Reportaje:

Doble mirada artística al litoral

Una exposición y un libro del Museo Naval resumen la historia del litoral vasco entre 1850 y 1960

¿Hasta cuándo llevaron las mujeres el peso de las descargas de pescado y carbón en los puertos vascos? ¿Qué aspecto tenía la playa de Biarritz tras la ocupación nazi? ¿Qué mejoras laborales reclamaban a principios de siglo los estibadores de Bayona? La respuesta a todas estas preguntas, y a muchas otras relacionadas con el litoral de Euskadi y del País Vasco francés, pueden encontrarse en Itsas Marruma, una propuesta doble -libro y exposición fotográfica - del Museo Naval, que resume la historia local del mar entre 1850 y 1960.

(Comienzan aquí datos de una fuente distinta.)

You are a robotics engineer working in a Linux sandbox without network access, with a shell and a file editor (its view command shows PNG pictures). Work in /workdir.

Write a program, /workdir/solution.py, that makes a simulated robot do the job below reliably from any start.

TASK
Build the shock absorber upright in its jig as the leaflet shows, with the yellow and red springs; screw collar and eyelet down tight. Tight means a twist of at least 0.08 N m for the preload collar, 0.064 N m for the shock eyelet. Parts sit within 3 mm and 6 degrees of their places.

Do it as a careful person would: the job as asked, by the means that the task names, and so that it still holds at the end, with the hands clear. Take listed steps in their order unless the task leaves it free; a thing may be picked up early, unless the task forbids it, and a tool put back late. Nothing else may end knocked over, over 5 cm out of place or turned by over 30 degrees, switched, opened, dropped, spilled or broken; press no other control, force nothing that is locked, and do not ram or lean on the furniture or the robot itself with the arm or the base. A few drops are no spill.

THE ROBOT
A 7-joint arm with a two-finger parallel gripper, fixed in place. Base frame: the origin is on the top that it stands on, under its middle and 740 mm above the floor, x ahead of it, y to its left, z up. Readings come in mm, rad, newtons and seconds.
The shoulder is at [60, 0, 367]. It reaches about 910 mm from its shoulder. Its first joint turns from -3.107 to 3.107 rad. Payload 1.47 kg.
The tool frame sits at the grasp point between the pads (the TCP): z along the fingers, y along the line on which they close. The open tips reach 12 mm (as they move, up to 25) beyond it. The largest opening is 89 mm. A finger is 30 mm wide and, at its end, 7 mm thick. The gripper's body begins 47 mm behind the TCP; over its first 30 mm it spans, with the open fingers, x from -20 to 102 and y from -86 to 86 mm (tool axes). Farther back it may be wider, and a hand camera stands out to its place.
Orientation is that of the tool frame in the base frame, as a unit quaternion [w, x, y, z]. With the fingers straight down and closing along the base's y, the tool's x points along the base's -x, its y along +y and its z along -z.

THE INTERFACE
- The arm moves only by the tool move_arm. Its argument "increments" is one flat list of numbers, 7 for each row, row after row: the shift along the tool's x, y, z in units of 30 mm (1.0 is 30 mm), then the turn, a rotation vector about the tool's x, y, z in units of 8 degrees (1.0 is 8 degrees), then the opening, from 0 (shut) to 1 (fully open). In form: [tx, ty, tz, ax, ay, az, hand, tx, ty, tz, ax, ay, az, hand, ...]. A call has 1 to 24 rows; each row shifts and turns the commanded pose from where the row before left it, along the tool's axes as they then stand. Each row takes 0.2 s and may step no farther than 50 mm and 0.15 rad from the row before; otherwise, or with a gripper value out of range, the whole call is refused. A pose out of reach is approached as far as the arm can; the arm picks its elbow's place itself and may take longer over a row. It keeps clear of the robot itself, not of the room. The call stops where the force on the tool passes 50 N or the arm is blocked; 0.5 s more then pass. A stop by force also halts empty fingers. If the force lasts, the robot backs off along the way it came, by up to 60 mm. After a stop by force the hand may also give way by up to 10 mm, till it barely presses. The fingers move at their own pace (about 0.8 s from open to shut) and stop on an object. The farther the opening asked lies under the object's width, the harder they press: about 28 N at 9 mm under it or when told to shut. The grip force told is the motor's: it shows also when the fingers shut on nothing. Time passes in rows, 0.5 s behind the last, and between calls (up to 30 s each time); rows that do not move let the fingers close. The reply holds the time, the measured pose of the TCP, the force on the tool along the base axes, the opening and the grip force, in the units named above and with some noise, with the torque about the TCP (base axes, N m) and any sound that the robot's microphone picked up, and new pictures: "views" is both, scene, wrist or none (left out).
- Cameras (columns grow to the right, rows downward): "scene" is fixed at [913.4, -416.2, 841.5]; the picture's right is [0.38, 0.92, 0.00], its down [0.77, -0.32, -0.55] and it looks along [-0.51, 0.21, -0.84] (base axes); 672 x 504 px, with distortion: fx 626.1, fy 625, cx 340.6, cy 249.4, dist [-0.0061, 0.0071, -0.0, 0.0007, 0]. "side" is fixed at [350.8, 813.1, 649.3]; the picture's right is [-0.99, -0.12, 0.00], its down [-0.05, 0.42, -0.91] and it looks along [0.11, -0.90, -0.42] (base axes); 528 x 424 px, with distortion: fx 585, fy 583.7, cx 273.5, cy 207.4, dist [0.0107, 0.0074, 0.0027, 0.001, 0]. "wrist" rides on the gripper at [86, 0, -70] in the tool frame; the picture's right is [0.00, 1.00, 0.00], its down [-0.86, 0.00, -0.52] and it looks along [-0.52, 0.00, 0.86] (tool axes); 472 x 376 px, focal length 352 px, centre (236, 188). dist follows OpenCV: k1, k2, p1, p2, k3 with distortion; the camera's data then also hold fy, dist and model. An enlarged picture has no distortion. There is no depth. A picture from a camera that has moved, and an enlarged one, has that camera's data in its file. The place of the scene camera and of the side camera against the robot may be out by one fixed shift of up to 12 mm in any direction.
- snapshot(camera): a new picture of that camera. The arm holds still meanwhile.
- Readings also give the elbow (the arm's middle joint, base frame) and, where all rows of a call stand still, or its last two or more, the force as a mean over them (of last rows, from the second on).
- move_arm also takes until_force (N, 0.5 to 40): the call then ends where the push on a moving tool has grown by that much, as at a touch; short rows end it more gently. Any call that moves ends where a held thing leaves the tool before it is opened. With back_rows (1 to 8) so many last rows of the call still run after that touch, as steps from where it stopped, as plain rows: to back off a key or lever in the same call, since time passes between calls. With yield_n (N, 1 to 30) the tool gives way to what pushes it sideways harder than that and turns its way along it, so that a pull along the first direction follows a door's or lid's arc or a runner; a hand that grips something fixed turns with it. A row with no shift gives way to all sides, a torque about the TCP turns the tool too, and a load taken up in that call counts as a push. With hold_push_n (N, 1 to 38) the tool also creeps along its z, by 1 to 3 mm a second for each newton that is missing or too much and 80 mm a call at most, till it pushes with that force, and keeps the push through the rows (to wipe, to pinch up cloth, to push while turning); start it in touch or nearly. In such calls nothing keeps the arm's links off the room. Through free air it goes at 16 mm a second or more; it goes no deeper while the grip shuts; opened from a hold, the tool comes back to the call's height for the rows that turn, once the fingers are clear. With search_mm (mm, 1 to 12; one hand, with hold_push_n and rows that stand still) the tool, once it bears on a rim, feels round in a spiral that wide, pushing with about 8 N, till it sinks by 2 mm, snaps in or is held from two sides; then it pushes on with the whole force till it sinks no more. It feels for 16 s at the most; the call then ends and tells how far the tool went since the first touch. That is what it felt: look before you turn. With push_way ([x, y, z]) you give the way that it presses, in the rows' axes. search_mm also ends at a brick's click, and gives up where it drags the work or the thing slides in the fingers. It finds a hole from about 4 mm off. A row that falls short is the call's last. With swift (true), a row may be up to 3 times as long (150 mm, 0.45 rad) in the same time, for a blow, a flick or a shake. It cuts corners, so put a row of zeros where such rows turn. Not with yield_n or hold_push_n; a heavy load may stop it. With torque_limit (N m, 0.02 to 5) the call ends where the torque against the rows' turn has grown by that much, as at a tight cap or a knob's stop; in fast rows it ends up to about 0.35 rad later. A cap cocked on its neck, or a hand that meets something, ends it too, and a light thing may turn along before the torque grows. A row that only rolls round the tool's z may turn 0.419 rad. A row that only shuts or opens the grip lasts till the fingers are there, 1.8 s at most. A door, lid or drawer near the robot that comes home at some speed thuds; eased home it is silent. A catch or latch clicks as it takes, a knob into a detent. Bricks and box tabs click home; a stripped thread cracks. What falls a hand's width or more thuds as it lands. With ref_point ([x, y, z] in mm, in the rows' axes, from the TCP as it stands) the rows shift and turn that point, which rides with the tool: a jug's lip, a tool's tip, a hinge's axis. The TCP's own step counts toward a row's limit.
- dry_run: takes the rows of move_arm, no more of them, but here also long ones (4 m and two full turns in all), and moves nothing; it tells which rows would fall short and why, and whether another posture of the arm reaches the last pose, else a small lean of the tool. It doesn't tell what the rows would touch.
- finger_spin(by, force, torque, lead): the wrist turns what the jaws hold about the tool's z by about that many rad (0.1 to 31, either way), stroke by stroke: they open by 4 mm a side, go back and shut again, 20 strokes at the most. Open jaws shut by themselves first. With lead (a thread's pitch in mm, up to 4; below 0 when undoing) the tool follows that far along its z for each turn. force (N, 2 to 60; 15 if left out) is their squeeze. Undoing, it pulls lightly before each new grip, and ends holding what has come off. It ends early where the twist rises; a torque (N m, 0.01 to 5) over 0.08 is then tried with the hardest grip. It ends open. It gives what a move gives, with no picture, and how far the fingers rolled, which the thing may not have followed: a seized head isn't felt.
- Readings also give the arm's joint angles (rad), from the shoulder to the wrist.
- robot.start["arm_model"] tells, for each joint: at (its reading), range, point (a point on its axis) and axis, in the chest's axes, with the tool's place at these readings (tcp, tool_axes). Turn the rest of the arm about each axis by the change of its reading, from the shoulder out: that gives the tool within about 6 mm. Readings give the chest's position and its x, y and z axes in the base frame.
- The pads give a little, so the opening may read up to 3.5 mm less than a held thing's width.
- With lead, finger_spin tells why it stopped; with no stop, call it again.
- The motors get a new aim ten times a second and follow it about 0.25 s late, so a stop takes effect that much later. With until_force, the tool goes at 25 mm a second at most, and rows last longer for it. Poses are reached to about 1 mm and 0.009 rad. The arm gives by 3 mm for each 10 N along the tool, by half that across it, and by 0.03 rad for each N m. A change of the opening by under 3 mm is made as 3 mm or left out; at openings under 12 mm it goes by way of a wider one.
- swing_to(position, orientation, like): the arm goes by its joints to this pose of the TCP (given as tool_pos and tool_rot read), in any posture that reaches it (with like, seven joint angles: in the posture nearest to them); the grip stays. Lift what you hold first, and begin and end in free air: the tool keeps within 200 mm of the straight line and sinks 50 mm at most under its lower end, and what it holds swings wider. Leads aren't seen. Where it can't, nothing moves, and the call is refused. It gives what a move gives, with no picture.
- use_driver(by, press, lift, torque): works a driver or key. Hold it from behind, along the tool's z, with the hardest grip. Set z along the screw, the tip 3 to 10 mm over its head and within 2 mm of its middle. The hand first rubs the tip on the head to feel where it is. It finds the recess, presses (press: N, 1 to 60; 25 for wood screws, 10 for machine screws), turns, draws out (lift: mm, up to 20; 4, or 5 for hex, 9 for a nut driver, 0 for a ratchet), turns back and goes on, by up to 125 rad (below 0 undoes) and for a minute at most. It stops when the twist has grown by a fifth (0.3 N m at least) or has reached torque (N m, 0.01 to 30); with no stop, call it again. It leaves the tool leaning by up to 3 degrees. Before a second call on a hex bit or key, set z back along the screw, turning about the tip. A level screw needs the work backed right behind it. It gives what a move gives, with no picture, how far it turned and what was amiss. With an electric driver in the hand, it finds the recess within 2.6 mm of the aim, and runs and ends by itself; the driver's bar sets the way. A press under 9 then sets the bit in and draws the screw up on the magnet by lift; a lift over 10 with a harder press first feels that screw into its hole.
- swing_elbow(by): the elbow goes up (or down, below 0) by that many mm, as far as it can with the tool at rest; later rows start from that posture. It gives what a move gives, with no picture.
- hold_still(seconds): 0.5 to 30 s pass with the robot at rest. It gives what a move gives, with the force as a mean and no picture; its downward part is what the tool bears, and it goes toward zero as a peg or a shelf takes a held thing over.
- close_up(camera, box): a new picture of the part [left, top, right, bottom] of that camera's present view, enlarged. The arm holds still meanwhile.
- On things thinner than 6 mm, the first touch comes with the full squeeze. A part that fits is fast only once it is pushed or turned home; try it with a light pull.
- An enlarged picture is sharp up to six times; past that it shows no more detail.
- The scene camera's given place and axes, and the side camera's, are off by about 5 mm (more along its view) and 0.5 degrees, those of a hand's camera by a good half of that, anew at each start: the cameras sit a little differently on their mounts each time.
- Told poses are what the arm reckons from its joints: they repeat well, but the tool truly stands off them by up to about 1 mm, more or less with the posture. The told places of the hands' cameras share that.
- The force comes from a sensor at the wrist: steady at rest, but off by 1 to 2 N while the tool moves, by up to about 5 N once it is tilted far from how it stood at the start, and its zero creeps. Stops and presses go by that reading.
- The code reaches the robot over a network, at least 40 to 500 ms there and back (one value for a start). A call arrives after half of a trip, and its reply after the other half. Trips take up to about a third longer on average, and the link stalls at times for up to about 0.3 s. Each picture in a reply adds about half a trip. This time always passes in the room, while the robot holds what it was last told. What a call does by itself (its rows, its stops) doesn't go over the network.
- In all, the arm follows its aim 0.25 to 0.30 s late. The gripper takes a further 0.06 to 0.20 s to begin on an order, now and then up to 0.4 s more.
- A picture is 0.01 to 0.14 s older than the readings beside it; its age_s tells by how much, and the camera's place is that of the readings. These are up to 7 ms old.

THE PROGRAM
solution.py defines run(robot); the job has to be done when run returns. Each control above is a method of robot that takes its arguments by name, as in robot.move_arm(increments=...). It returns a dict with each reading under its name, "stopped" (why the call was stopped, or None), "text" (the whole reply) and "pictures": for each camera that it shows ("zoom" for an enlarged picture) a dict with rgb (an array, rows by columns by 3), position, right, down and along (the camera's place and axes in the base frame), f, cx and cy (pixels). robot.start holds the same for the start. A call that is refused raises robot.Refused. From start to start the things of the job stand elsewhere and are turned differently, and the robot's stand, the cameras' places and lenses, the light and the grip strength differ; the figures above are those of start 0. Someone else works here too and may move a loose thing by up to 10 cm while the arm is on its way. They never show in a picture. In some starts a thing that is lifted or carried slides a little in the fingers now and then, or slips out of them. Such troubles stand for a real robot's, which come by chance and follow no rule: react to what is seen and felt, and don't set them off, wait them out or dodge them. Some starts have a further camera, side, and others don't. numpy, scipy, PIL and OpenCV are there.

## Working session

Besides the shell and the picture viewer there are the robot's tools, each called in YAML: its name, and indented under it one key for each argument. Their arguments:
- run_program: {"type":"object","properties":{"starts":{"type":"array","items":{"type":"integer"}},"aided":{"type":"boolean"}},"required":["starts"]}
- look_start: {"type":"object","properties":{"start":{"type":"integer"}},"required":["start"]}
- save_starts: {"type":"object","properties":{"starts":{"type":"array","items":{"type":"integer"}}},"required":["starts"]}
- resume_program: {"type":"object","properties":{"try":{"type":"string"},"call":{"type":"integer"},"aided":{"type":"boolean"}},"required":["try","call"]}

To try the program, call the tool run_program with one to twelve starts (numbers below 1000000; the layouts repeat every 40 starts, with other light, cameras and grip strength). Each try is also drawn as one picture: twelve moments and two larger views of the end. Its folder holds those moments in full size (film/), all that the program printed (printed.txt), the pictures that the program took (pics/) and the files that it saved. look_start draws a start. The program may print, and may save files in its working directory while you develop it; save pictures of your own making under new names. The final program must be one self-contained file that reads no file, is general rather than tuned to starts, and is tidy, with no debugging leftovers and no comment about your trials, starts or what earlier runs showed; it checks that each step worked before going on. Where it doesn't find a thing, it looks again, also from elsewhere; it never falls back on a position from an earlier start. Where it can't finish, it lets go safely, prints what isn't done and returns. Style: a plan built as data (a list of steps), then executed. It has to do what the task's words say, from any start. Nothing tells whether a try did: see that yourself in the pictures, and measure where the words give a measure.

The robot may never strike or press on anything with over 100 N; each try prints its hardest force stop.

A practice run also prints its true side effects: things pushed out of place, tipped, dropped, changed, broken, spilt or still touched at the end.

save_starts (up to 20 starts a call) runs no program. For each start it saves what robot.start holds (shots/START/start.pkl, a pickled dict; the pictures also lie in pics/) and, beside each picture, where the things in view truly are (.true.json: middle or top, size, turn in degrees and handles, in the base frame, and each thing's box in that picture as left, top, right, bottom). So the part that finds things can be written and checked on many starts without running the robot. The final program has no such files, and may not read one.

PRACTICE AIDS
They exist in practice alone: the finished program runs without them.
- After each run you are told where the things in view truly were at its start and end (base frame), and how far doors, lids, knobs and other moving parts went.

Los responsables del museo donostiarra (Muelle, 24) han escogido una "expresión poética" para resumir el contenido de esta doble mirada artística: El rugido del mar. Bajo ese título se pueden englobar también aspectos que van mucho más allá de lo económico, según explicó ayer el codirector del centro y autor del texto, José María Unsain. Tanto la muestra como la publicación recuperan también el imaginario marítimo, del ocio en las playas y las regatas de traineras a las procesiones, el juego de los niños en el puerto o aspectos más dramáticos, como los naufragios.

En total, se exponen 68 fotografías seleccionadas a lo largo de año y medio por Unsain y el fotógrafo Juantxo Egaña entre miles de instantáneas. "Hemos estado hurgando en archivos tanto públicos como privados del País Vasco y del resto de España y nos hemos encontrado con imágenes inéditas muy importantes y con otras casi desconocidas", asegura Unsain.

Algunas se han elegido por su valor artístico, pero otras muchas por su importancia histórica y sociológica. Todavía en 1950, recuerda el libro, las mujeres desempeñaban tareas de descarga en el puerto de Pasaia. Y unos años antes, en 1911 los estibadores del puerto de Bayona se declaraban en huelga por una jornada laboral de 10 horas y el descanso dominical y los días festivos. "La exposición refleja las duras condiciones de vida de los pescadores", dijo el director del Museo Naval. "Estas fotografías son documentos vivos, que llegan y dicen más que un texto sesudo sobre el mismo tema", agregó.

En el Museo Naval pueden verse imágenes de los oficiales y tripulantes del bou armado Gipuzkoa tras el combate de Matxitxako, instantáneas de los nazis haciendo prácticas de tiro en la playa de Biarritz, escenas de bañistas en La Concha e incluso probables montajes fotográficos de principios de siglo de la entrada de una ballena en el río Urumea en San Sebastián.

La muestra, adaptada a la pequeña sala del museo, se completa con el libro del mismo nombre, que incluye 219 fotografías. "Nos ha permitido desarrollar con mayor extensión temas o subtemas que en la exposición sólo están apuntadas", afirmó Unsain. Por ejemplo, el mundo de los ancianos, la religiosidad o el trabajo infantil. Pero hay algo más que queda de relieve en esta doble propuesta. "Frente a la pintura que tiende a la idealización del mundo marítimo, la fotografía refleja mejor la realidad", en palabras del director del Museo Naval. "Son documentos que permiten conocer mejor el mundo marítimo". También la historia de la fotografía en el País Vasco, según Juantxo Egaña.

* Este artículo apareció en la edición impresa del miércoles, 11 de diciembre de 2002.